Yennie plans Sullivan Schools school security task force

J. H. Osborne • Jan 22, 2013 at 9:55 AM

BLOUNTVILLE — Director of Sullivan County Schools Jubal Yennie unveiled plans Tuesday for a school security task force, which he said will consider all options for increasing security before making formal recommendations to the Sullivan County Board of Education.

Yennie first discussed the plans with the Sullivan County Commission’s Education Committee during a called meeting Tuesday morning, at the behest of that group’s chairman, Commissioner John Gardner.

The committee gave Yennie its full support, and Gardner later rose during the public comment portion of the full commission’s monthly meeting to introduce Yennie and the school security task force concept to the commission.

“The school board asked the central office staff to look at various options, including the use of school resource officers at each of the county public schools,” Yennie wrote in a letter dated Saturday and addressed to BOE Chairman Dan Wells and Sullivan County Mayor Steve Godsey.

Yennie said the task force will meet several times in the next few weeks, its membership made up of individuals with various areas of expertise.

The list shared with commissioners Tuesday included: principals Angie Buckles, Billy Miller and Jeff Hickham; Joe Davenport (school system maintenance); John Edens (security at Northeast State Community College); Keith Elton (sheriff’s office); Mark Moody (health department); Jim Perry (EMS); Jim Bean (EMA); Ty Boomershine (county commission); Jack Bales (BOE); and Evelyn Rafalowski (school system safety supervisor).

Yennie said he and others will attend the Tennessee Department of Education’s “Security Summit” next week, and he said he expects that ultimately there will be state funding for new school security enhancements.

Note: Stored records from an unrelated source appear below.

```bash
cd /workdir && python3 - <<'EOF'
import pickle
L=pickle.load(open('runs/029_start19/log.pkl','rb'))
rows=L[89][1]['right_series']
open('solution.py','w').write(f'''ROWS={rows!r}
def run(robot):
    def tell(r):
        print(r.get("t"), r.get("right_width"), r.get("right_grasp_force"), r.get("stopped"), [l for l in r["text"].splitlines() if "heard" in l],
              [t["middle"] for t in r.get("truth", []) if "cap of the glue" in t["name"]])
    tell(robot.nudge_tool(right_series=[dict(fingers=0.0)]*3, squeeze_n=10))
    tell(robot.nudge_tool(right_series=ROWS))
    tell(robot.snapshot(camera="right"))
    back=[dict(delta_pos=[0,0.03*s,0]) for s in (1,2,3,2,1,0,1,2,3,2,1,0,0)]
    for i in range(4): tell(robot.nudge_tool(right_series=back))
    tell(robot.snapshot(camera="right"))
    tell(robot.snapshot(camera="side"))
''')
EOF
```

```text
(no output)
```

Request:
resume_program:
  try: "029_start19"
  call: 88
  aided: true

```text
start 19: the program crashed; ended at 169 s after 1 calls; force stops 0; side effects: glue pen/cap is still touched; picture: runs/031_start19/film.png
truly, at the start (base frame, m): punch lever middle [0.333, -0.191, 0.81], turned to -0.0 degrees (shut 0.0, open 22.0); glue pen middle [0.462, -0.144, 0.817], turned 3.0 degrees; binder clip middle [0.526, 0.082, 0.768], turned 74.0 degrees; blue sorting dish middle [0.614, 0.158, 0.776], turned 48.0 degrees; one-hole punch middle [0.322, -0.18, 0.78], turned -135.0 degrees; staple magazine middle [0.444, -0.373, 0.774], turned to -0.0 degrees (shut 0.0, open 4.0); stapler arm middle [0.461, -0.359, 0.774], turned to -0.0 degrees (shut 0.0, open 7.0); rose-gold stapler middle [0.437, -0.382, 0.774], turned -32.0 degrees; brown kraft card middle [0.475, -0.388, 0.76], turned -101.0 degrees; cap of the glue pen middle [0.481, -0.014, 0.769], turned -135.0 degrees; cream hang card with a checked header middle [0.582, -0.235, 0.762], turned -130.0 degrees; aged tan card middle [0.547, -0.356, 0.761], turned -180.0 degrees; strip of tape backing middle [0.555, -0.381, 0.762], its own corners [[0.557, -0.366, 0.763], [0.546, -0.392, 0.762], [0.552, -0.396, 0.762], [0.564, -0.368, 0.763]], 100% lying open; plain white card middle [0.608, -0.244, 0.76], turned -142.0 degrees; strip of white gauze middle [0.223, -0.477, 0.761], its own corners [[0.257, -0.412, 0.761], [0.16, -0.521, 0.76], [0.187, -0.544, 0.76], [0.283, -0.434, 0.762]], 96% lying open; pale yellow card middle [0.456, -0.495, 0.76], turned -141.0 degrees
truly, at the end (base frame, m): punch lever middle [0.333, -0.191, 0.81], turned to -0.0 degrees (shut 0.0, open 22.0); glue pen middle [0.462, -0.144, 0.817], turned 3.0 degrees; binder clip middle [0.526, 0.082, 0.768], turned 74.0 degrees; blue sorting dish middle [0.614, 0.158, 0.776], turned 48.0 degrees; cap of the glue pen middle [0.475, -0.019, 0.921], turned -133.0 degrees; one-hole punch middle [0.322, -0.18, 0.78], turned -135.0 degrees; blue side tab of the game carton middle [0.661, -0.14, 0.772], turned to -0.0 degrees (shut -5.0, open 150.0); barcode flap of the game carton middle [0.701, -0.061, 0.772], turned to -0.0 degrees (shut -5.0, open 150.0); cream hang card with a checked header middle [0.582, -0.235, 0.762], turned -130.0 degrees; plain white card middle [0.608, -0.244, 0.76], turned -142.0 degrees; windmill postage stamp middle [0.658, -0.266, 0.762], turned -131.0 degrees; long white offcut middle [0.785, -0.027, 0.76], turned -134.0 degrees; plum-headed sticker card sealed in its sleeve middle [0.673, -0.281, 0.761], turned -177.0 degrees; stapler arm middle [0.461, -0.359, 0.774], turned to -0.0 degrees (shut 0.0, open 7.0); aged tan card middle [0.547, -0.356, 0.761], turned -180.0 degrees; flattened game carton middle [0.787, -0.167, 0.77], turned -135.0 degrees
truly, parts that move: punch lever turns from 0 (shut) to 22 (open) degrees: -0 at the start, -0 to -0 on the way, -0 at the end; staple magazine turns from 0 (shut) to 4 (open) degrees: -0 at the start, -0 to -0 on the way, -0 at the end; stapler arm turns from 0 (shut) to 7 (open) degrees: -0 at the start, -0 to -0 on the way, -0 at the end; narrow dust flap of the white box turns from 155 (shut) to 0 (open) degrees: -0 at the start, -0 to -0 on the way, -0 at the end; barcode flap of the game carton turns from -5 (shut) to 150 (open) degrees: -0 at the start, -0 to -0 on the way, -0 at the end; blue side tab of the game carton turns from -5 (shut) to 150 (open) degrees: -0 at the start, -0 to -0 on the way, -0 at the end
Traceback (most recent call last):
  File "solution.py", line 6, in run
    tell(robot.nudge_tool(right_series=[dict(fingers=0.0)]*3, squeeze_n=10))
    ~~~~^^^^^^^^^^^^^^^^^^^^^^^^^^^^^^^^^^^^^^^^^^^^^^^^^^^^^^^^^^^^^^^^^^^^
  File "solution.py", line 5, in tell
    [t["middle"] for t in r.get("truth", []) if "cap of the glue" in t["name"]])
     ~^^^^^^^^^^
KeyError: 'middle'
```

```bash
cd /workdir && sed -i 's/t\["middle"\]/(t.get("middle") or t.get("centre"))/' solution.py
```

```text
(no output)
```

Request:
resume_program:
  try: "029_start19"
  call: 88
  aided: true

“I’ll know more next week,” Yennie said. “It’s a community issue. We’ll need everybody’s help. It’s not just schools.”

Yennie said the task force will delve into the federal “Now is the Time” report, which he said includes information on school resource officers and mental health issues — points of that report that have perhaps been overshadowed by the gun-control aspects it also includes.

“There are a lot of pieces to this thing,” Yennie said, promising the local task force would proceed swiftly, but cautiously. “We will gather as much information as we can. We’re not going to just do a lip review.”

County Commissioner Bryan Boyd said he was encouraged by Yennie’s presentation — because it sounded like a better approach than the federal “Now is the Time” report.

“All they did was dust off the liberal wish list of gun control,” Boyd said. “And that’s why most of us didn’t get past the first part (to the SRO- and mental health-related content mentioned earlier by Yennie). It was so predictable, their response.”

After public comment ended during the full commission’s meeting, Don Reimer, of Shooters Edge in Piney Flats; Maj. Gen. Gary Harrell (retired); and Mike Lewis had a spot on the agenda and gave a lengthy presentation outlining several options they said could improve security at schools.

Reimer said they recently launched a business to provide security and have proposals under consideration by several private schools.

One of the options, which has garnered public attention, would train teachers or other school employees — on a volunteer basis — to go armed while at work.

After their presentation, Gardner asked Reimer how the county’s Board of Education had responded when the presentation was shown to them.

Reimer said they have not been to the BOE, thinking it best to come straight to the commission.

Gardner, Commissioner Dwight King and others thanked the group for sharing the information, but told them the proper first step would be the BOE.

Reimer said they’d be happy to work with the BOE or the task force Yennie described.

The school security and guns issue dominated public comment, with speakers voicing support for or against the full gamut: from SROs in every school, to arming teachers, to recruiting community volunteers willing to be trained to go armed on school campuses.